Facebook est de nouveau en justice et cette fois le géant communautaire est accusé d'avoir manipulé les boutons "j'aime" pour générer de la publicité.

Facebook like
La semaine dernière, Facebook annonçait vouloir mettre fin aux mises à jour sponsorisées publiées sur son site. Pour mémoire, celles-ci visaient à exploiter les activités du bouton "J'aime" d'un internaute afin de les transformer en publicités auprès de ses contacts, notamment lorsqu'il s'agissait de mettre en avant la page d'une société partenaire.

Avant la clôture de ce mécanisme, Facebook devra cependant faire face à une nouvelle plainte ou plutôt un recours collectif déposé par plusieurs avocats pour un utilisateur de Facebook nommé Anthony Ditirro et résidant dans l'état du Colorado. Ce dernier explique qu'au mois de novembre, Facebook aurait faussement indiqué qu'il aurait « aimé » la page officielle du quotidien USA Today, une activité qui se serait par la suite traduit en publicité et présentée à l'un de ses amis.

« Bien que le plaignant n'a rien contre le journal USA Today, il n'est toutefois pas un lecteur du quotidien et ne l'a pas promu », est-il ainsi expliqué dans cette plainte rapportée par nos confrères américains de Cnet US. Le document précise que M.Ditirro n'a aucunement visité la page de Facebook en question et ne s'est pas rendu sur le site officiel de USA Today.

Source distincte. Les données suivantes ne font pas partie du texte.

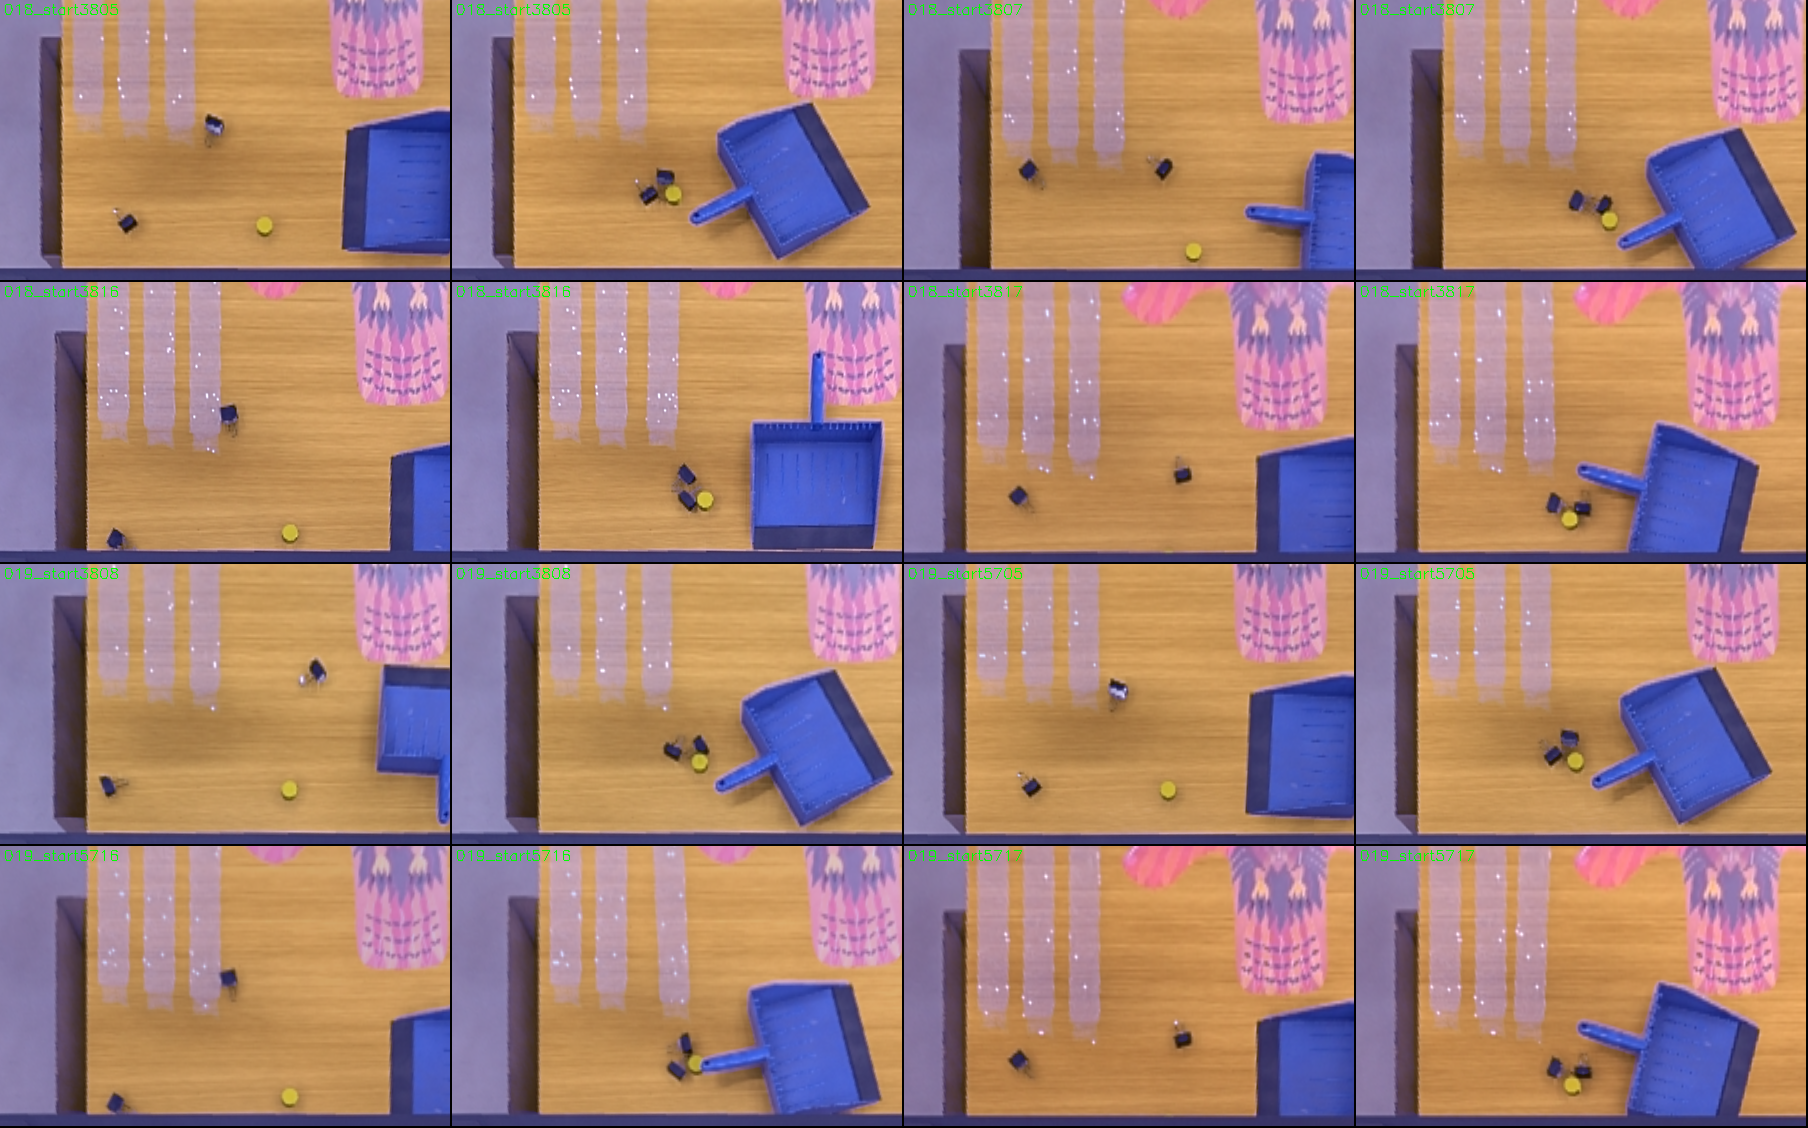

Le plaignant explique que Facebook a violé plusieurs lois en vigueur en Californie et estime que chaque membre de ce recours collectif devrait recevoir 750 dollars de dommages et intérêts. De son côté le géant communautaire affirme que cette plainte est invalide.

En début de mois, Facebook avait été accusé de scanner les messages privés des internautes afin de leur retourner de la publicité davantage ciblée.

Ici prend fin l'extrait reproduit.